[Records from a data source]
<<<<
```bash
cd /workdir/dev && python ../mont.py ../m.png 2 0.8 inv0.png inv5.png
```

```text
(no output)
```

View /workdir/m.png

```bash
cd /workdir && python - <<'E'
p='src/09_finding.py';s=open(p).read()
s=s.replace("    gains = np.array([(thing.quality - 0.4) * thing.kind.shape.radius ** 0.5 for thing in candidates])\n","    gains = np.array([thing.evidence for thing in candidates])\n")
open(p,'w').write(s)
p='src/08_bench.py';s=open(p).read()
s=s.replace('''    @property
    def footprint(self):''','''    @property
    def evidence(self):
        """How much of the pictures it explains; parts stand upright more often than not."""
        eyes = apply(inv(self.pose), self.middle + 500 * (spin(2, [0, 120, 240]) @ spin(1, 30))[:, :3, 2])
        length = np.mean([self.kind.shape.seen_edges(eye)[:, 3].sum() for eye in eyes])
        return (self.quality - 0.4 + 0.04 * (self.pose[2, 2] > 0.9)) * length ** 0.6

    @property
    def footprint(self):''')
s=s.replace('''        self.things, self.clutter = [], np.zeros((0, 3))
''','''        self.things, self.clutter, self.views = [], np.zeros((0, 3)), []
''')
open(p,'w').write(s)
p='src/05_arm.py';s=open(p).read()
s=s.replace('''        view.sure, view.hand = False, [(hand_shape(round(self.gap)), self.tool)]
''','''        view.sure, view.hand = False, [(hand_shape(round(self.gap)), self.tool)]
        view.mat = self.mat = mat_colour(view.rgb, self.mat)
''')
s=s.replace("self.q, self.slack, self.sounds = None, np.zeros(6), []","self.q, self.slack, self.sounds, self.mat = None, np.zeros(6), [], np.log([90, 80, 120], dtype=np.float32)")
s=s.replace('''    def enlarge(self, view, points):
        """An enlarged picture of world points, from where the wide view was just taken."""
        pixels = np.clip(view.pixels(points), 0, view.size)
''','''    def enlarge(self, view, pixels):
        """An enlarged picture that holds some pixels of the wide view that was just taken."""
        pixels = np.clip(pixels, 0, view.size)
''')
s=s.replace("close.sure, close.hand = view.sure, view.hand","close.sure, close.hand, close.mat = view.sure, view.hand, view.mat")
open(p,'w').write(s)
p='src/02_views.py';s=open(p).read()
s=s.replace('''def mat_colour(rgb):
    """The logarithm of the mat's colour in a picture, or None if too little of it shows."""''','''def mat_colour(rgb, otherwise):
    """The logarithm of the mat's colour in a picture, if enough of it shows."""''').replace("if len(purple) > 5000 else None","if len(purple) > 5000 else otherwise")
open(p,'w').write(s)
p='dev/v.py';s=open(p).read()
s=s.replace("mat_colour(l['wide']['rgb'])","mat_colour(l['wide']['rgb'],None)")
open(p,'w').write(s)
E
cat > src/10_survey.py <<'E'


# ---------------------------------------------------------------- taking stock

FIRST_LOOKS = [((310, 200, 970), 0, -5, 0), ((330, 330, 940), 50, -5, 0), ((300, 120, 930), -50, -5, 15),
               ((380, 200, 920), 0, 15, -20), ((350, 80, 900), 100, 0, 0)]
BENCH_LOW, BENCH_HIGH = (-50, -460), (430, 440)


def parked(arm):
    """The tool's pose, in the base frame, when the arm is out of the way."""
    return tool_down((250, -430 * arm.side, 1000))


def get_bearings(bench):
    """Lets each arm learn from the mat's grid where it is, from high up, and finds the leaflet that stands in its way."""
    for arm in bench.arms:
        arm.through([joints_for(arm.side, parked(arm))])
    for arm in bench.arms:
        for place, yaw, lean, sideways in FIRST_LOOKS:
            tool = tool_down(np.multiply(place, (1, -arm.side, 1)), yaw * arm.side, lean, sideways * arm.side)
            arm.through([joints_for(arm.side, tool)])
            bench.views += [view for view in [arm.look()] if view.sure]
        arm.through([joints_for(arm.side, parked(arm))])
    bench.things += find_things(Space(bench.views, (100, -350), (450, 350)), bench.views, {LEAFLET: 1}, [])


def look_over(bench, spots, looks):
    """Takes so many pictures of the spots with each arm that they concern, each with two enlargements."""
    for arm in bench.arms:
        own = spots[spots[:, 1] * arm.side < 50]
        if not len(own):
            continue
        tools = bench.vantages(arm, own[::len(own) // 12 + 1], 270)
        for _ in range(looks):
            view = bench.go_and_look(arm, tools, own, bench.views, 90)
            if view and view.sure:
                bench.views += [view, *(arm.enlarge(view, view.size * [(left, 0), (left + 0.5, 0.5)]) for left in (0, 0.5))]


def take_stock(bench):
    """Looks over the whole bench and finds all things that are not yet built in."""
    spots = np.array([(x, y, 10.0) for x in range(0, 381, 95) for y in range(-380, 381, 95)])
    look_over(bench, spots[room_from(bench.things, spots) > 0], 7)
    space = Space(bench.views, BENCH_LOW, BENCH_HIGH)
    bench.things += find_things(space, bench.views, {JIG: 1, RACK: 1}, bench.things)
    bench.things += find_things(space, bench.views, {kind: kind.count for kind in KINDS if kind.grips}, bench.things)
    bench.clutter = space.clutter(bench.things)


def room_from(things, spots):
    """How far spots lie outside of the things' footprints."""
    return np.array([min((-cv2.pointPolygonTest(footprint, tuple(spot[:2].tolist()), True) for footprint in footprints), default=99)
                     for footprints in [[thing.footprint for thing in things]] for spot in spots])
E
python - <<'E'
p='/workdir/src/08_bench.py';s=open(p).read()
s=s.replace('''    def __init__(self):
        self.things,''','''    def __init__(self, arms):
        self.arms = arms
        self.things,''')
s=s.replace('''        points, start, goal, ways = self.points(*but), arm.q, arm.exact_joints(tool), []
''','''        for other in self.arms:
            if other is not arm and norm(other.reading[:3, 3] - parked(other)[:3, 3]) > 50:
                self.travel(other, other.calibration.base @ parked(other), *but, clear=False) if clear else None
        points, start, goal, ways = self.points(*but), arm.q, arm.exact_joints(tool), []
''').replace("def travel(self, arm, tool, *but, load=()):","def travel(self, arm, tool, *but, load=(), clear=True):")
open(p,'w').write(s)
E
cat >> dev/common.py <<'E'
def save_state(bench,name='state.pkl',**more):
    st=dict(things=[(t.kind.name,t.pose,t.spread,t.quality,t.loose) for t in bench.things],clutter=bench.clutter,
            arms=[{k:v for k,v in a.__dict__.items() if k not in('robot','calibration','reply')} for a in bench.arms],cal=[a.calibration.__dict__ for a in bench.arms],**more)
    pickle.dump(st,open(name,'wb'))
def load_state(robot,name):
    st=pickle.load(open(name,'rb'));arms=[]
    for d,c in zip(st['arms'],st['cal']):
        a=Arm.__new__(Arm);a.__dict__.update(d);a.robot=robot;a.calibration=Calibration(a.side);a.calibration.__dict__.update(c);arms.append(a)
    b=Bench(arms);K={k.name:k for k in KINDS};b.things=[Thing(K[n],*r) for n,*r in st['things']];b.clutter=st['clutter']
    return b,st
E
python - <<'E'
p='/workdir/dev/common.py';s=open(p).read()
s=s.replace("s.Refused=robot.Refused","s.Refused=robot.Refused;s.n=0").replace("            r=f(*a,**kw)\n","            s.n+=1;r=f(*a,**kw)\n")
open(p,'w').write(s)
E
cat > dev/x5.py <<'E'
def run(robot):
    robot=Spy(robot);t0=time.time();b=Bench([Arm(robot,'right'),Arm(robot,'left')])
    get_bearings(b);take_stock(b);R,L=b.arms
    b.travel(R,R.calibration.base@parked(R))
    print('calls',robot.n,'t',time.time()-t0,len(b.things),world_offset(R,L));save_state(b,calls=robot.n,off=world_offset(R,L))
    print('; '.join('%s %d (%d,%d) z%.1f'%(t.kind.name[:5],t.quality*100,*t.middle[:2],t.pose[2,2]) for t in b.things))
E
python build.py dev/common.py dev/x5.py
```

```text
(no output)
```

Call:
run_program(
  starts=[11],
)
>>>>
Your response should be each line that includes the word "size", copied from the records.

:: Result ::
        pixels = np.clip(view.pixels(points), 0, view.size)
        pixels = np.clip(pixels, 0, view.size)
                bench.views += [view, *(arm.enlarge(view, view.size * [(left, 0), (left + 0.5, 0.5)]) for left in (0, 0.5))]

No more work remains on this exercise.